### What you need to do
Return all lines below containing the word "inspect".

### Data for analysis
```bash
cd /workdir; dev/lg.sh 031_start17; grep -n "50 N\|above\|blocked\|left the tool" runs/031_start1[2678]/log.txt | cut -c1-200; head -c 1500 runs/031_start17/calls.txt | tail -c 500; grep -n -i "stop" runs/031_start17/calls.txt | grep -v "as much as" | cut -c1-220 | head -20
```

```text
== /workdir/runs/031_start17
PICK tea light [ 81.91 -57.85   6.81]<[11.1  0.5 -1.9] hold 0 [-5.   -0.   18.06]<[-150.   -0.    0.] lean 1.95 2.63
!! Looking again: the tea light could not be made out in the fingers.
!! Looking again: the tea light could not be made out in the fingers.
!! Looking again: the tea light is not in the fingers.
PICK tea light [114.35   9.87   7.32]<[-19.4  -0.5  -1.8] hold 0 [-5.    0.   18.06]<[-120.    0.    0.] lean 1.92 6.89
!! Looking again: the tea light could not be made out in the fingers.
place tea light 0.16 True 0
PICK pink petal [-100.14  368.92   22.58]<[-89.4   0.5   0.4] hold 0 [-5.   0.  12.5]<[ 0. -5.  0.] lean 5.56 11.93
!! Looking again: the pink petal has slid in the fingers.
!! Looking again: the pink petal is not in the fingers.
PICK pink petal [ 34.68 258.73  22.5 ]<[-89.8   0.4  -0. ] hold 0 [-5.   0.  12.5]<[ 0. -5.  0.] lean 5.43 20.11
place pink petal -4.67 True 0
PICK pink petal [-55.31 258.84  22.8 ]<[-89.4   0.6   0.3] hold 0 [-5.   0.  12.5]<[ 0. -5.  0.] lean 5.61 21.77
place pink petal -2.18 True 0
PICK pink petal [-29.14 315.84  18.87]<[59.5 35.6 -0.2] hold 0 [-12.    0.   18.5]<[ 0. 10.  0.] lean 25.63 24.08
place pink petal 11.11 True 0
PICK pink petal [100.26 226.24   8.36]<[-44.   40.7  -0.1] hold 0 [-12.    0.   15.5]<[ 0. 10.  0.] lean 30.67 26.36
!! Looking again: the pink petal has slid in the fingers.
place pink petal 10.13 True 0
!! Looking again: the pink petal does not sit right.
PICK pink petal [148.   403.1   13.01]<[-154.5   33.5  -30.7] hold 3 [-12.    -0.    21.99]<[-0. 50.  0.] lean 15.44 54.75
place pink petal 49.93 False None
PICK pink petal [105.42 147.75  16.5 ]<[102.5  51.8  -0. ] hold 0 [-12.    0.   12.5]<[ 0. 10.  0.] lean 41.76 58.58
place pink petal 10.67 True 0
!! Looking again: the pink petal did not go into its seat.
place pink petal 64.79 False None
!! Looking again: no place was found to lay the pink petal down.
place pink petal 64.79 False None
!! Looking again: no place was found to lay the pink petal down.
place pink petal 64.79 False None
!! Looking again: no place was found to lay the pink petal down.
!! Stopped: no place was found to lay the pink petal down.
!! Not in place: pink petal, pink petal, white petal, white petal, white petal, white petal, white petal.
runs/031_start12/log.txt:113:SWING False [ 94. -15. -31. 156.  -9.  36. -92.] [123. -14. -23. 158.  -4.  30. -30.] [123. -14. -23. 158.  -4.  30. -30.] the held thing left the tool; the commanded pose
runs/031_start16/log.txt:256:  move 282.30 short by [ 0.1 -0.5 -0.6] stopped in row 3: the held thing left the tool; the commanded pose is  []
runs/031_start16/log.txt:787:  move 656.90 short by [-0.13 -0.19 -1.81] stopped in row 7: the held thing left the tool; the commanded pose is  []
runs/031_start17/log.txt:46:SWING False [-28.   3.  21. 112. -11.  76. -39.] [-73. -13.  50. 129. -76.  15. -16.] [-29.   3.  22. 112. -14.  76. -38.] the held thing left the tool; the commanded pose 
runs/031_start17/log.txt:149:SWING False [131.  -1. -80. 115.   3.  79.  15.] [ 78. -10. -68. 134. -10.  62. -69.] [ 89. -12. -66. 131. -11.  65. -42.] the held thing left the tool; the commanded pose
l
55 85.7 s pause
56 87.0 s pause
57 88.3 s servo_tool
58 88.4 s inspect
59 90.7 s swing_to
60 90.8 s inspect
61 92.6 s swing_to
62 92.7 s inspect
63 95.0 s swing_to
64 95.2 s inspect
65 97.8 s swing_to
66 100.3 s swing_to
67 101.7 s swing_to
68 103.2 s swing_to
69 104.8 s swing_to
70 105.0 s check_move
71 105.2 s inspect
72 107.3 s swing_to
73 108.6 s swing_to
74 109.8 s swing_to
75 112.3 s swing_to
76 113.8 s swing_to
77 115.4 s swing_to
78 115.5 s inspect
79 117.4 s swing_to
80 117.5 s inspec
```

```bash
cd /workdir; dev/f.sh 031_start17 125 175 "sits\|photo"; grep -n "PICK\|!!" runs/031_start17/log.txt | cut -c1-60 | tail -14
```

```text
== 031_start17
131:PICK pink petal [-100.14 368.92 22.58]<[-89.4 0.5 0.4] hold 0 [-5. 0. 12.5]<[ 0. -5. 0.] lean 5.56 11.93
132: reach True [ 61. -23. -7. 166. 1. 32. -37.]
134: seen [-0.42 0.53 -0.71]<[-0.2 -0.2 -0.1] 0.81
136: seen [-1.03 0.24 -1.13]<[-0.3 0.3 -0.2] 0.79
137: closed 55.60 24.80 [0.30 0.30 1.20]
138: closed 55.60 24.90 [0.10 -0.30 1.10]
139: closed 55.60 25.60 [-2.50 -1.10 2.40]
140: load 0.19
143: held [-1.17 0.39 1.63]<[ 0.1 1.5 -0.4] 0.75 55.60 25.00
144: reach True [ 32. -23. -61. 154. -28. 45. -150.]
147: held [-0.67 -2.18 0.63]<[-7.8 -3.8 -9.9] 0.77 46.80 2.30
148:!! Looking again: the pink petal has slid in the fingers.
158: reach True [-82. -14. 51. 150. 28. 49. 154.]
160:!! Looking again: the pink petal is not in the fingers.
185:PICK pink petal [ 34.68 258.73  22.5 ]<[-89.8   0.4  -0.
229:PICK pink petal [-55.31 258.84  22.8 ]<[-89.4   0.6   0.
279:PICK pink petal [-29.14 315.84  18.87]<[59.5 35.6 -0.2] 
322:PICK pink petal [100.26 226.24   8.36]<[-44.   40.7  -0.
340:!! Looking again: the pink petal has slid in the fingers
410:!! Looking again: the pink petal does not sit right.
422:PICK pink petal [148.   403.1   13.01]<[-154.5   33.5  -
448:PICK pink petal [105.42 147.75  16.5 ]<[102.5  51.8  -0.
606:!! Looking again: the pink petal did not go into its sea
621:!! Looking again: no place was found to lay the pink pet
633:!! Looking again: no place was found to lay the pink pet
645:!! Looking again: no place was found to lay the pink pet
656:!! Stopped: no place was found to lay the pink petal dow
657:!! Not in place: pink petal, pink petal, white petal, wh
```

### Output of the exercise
58 88.4 s inspect
60 90.8 s inspect
62 92.7 s inspect
64 95.2 s inspect
71 105.2 s inspect
78 115.5 s inspect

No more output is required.